I once read a story of a guy that brought a girl home and pressured her to have sex. She would often pretend to look at her phone and be distracted but he continued to push her despite her seeming uncomfortable. He even joked about taking her phone away. Eventually, he pressured her enough for her to have sex with him. But was it consensual? At first it seems like yes to some people. From the guys perspective, at some point she agreed, and so it wasn’t rape… but what about her perspective?
She was obviously uncomfortable and trying to look for a way out. When he joked about taking away her phone, could she be sure he was entirely joking? If she was uncomfortable, this obviously pushed her over the edge into being scared.
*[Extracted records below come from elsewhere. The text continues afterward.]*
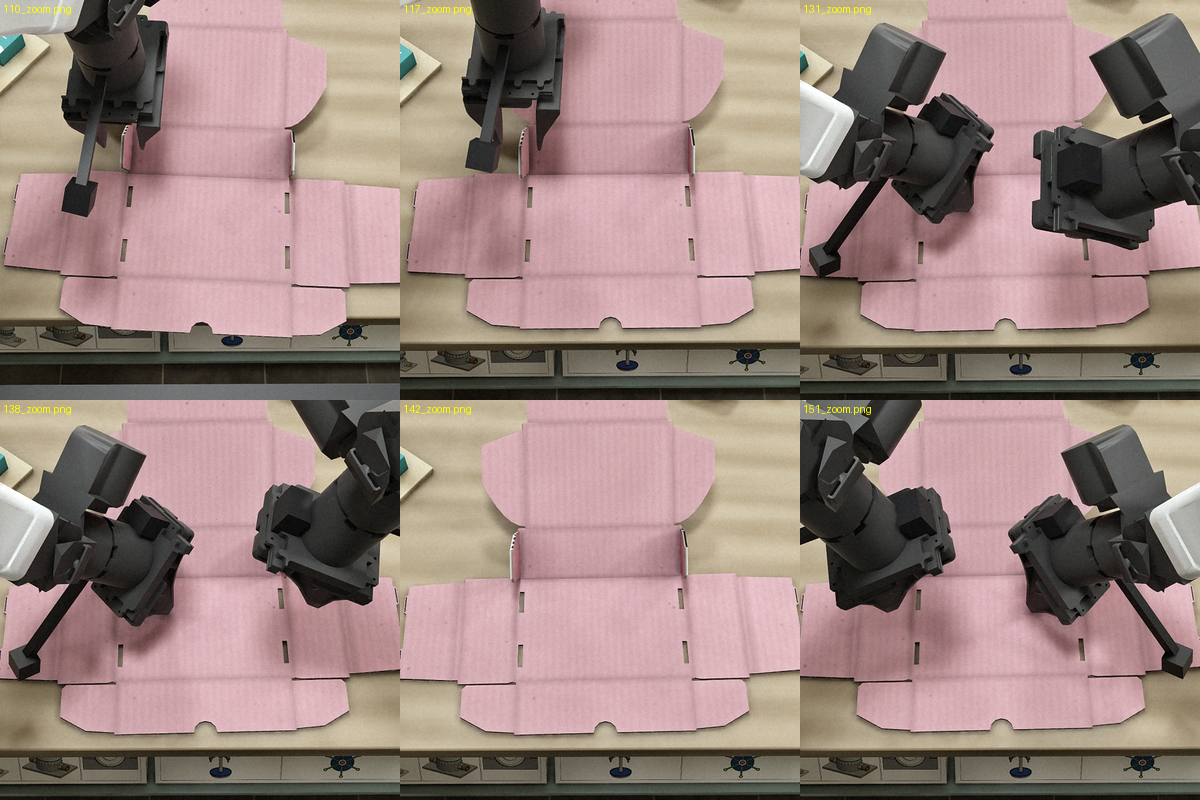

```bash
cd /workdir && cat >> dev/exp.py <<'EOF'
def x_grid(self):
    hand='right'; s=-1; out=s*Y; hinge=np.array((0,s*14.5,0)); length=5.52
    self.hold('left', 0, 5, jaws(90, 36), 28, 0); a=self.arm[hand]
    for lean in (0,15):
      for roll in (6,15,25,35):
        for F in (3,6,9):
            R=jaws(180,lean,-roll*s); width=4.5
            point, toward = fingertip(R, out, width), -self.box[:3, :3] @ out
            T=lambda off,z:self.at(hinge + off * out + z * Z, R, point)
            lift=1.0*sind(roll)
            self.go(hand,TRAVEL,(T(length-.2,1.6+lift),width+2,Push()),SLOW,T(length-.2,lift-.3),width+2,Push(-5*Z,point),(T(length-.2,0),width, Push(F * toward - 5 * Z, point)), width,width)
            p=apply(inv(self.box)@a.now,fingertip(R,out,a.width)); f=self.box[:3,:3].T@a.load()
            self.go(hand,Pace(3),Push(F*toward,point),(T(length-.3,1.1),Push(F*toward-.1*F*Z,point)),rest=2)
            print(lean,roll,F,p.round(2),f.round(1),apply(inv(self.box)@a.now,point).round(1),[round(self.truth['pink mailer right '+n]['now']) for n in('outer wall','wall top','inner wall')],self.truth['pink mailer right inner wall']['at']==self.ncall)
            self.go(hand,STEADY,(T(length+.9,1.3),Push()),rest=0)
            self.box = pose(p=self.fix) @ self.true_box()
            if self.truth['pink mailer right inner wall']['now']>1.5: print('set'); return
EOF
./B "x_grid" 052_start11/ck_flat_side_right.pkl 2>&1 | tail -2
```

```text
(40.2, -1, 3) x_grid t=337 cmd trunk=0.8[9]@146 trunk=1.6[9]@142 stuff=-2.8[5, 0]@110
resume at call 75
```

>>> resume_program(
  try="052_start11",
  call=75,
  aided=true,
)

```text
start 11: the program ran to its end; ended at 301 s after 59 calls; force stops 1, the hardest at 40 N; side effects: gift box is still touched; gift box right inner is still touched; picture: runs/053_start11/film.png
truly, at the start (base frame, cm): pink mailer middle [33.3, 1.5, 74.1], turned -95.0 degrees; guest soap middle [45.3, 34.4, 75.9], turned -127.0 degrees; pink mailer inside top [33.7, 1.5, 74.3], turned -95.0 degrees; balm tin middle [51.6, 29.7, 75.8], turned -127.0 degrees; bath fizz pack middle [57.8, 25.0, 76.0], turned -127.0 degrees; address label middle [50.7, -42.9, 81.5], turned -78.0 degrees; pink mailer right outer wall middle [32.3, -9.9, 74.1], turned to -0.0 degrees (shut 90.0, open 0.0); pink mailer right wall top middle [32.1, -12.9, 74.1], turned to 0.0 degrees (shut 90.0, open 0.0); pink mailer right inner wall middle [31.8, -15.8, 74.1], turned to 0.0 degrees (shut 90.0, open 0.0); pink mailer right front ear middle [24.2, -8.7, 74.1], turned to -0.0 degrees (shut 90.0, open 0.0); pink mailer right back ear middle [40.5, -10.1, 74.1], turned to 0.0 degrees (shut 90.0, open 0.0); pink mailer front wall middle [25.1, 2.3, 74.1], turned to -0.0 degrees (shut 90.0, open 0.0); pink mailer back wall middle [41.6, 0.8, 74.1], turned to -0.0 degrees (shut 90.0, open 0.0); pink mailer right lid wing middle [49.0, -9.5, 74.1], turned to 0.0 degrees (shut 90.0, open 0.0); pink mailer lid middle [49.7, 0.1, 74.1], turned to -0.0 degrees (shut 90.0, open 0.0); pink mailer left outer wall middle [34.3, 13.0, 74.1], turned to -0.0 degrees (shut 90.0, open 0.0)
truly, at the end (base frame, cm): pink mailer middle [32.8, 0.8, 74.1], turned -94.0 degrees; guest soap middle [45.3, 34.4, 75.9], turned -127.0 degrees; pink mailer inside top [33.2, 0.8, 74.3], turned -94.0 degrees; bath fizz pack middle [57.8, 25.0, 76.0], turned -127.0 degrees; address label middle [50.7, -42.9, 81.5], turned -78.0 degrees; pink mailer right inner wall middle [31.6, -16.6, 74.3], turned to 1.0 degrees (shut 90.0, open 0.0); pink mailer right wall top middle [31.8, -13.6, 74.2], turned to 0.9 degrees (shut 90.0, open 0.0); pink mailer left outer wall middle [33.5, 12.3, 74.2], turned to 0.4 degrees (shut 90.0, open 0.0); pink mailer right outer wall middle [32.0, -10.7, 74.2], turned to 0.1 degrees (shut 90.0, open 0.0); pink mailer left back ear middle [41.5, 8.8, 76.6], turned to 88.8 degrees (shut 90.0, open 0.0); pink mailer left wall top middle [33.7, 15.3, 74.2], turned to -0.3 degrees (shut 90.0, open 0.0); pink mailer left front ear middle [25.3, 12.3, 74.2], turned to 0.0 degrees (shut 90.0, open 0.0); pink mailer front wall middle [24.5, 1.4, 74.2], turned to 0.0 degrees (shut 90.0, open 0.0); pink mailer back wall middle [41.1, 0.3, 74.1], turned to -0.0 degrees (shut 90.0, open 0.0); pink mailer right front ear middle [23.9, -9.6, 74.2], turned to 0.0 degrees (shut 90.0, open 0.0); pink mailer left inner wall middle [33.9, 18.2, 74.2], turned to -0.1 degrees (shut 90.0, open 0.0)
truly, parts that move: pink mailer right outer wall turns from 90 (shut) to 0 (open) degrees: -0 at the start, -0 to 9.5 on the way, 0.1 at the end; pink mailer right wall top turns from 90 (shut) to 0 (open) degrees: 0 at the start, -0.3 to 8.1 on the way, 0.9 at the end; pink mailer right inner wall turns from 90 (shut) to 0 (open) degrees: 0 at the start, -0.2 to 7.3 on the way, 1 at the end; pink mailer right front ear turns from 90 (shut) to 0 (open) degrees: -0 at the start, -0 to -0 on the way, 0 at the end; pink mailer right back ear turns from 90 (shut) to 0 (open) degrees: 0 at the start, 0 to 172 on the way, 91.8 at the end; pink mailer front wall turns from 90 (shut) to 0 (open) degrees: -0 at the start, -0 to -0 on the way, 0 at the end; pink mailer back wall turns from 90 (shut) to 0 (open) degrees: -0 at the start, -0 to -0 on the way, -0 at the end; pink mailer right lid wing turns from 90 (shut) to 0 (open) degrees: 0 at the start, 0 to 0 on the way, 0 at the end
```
So while she may have said some sort of words that gave the appearance of consent, it is obvious she was coerced into the actions, which is not consent.
Another condition of consent is being of sound mind. Someone who is not in their right mind cannot reasonably consent, as their inhibitions are gone. This is why roofies are rape, because the inhibitions are gone and they remember nothing. Being drunk is a similar situation. A person that is drunk is not of sound mind and has left behind their inhibitions. And so some men may try to take advantage of a woman being drunk. So let me be clear here. If a woman would not consent to having sex with you while sober, being drunk and doing it does not count as consent. It’s really that simple. If she wouldn’t have sex with you before, why would her being drunk and out of her mind make it ok?
I can’t believe I need to say this one, but sadly it needs to be said. In caps of course. HAVING SEX WITH SOMEONE THAT IS UNCONSCIOUS IN ANY WAY IS NOT OK, YOU DO NOT HAVE CONSENT, THAT IS RAPE, DON’T DO THAT. Also, as a side note, I know I say “she” a lot in this post, but remember that men CAN be raped as well. Sexual stimulation can cause sexual response without the persons consent or interest. Women can rape men. Stop shaming them. They need help too.
And finally, as my final point, children and animals cannot consent to sex. They can’t really consent to much of anything. They do not have the capacities to consent. There is a reason you must be human or a certain age to sign documents, you need to be able to think through and process what you are doing in order to consent to it. THERE IS NO SUCH THING AS SEX WITH CHILDREN, ONLY RAPING CHILDREN.


So stop thinking of rape as this thing that happens between strangers with a knife. People are often raped by people they know and trust. Rape is complicated, and if someone comes to you saying that they’ve been raped or thinking they’ve been raped, remember that consent can be a complicated thing. Do not blame them, do not say what they should have done differently. It is not their fault. It is always always ALWAYS the fault of the person who performed the actions without their enthusiastic consent. If you do not have that, don’t do the action. Simple as that.